Tuesday 26 February 2013

F-22 RAPTOR, DREADNOUGHT OF THE SKIES


 
 In 1905 the Royal Navy launched HMS Dreadnought. Dreadnought was a game changer, the first all big gun battleship, its steam turbine engines and advanced armour protection made it appear superior to all other capital ships. Perhaps to symbolize the new age, it was the first Royal Navy capital ship in hundreds of years not to be issued with boarding pikes.

More then a ship, more then a symbol, Dreadnought was a statement. It wasn’t just her size and power that attracted attention. Dreadnought, according to the Royal Navy, had been built in a year and a day. Even if they were shading the facts a little they made their point. British industry could out build and out design any possible combination of other countries.

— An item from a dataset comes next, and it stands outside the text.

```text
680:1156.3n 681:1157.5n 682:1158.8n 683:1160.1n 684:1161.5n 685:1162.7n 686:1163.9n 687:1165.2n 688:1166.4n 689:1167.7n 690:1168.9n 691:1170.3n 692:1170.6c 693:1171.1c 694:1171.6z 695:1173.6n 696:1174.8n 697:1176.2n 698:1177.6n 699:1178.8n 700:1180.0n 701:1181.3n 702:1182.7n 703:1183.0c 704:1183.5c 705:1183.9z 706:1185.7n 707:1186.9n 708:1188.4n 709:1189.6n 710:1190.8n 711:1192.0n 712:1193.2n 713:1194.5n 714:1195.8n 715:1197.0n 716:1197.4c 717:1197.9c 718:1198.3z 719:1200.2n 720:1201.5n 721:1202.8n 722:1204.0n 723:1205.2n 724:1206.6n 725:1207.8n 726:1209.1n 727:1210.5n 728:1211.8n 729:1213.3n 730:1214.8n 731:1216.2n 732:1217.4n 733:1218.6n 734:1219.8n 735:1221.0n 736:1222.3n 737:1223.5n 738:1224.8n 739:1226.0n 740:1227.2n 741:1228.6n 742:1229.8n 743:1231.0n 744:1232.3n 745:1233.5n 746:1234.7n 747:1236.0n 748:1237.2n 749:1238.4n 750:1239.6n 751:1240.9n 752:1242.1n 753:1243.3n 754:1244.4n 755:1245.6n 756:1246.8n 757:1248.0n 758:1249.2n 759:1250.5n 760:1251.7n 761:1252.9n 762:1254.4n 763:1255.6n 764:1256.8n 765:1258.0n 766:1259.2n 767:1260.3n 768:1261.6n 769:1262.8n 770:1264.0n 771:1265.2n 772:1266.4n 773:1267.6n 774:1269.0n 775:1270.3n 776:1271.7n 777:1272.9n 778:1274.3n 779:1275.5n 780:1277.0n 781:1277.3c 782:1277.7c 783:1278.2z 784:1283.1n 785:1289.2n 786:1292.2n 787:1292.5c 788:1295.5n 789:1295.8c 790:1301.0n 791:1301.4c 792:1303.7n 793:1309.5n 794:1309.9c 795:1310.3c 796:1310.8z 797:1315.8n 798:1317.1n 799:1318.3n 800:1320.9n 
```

Dreadnought was also a gamble. At a stroke she made all other battleships obsolete. The Royal Navy had more battleships then any other navy, they had more to loose by introducing this new technology. They also knew that it was inevitable. Other nations had similar ships literally ‘on the drawing boards’. The costs were enormous, but by taking this step first they signaled that they intended to win the arms race that building Dreadnought made inevitable.

Fast forward a hundred years and we come to the F-22. Like Dreadnought before her they are as much a symbol as a weapon. The product of a manufacturing and design complex at its peak, its ability to dominate the battle space is only exceeded by its cost.

Like Dreadnought, they appear to make all fighters that came before them obsolete. Like the Royal Navy before them the U.S. Airforce is taking a gamble. As the worlds largest and most powerful Airforce they have the most to loose by making their current inventory appear obsolescent. Like Great Britain before them the United States is signaling to a new generation of rising powers that they will not be deterred by a new arms race.

F-22s are as much a symbol as weapons system. They can be used to signal intent. Headlines like “F-22 Raptor squadron deployed to gulf region” are meant to send a message to friends and enemies alike. There use, or non-use, can send a clear signal about just how important a "crisis' is to the United States government.

In fact, like all those ‘modern’ battleships that spent most of World War One swinging at anchor in Scapa Flow, F-22s are seldom, if ever, used.  It is the A-10’s and F-16’s and B-52’s that carry the load for the U.S. Airforce just as it was the cruisers and destroyers and monitors that really fought the Great War for the RN.

 It’s not just that their advanced design makes them incompatible with other fighters; it is also because, like the battleships, their cost and prestige value make them too expensive to contemplate using, and perhaps losing, in anything other then extreme circumstances.

It can be argued that in the end the massive expense of building battleships was for little purpose. It may be that history will judge the F-22 in the same light. Other nations, like China, Russia and India are doing their best to catch up and build similar aircraft. It is not impossible that when they do the Raptor production lines will be re-opened and, regardless of the cost, a new arms race will ensue.
  
What is not known now is what will come after them. When HMS Dreadnought was being built aircraft were a new and fragile technology. Few would have predicted then that they would make the largest most powerful weapons obsolete. Not just obsolete, but irrelevant. What new technology will doom the F-22 and her sister ‘5th generation’ fighters? It is far easier to predict the rise of drones or EMP weapons then to know what the future really holds, but what can be certain is that these battleships of the air will one day be seen as just as dated in modern warfare as HMS Dreadnought.